As scrum after scrum is reset, experts agree that the rules regarding scrums and 'the hit' are complex and unworkable as teams try to gain advantage. Lives could be at risk. Paul Ackford writes in the Sunday Telegraph.
"Phil Keith-Roach, who was responsible for England’s scrummage during their successful 2003 World Cup campaign and who now coaches Sale, believes that the problem of collapsed scrums at the elite level is now so serious that “lives are at risk” unless the International Rugby Board acts swiftly to address the dangers.
"Collapsed scrums, euphemistically and inaccurately labelled resets, have blighted a number of recent matches, including England’s encounter with Scotland, where it took nearly three minutes before the ball was back in play at one scrum because of the number of collapses. But Keith-Roach’s concerns go far beyond a distorted and tedious spectacle.
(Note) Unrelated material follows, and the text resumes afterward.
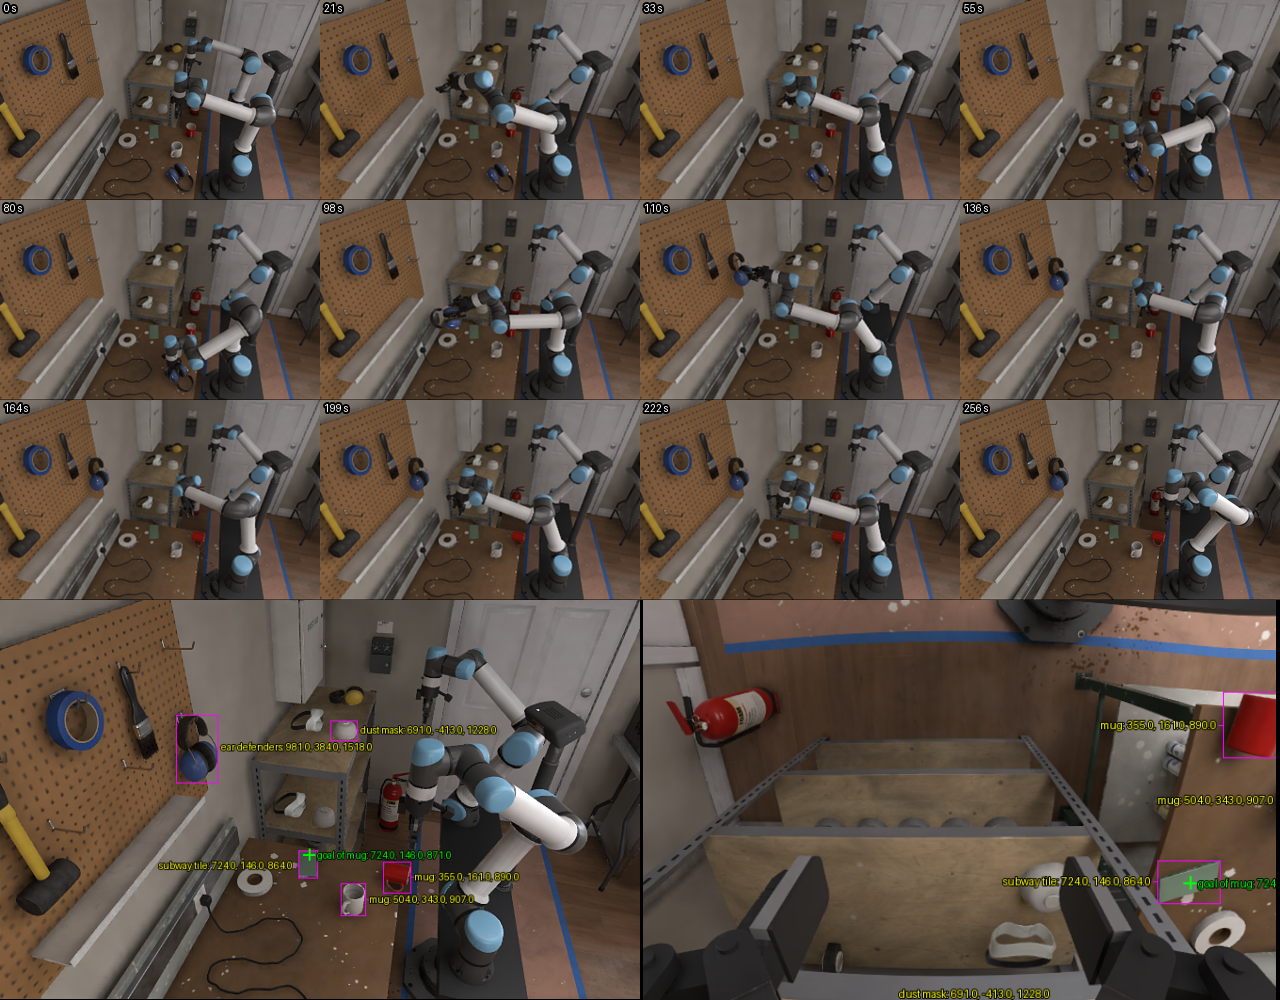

“The IRB are diabolical,” he said. “They say they are interested in player welfare but I think they are putting people’s lives at risk. If we continue to have unnecessary forces on engagement someone is going to break their neck. The doctors who operated on Trevor Woodman and Phil Vickery [the props who started for England in the final of the 2003 World Cup] say that you can build all the musculature you like in the gym but you cannot increase the strength of the disc. They also tell you that an ordinary person can break a neck by having 100kg hit them at an inappropriate angle. Well, something like 1,000kg goes through a tighthead at scrum time. It’s only got to go marginally wrong and something terrible happens.”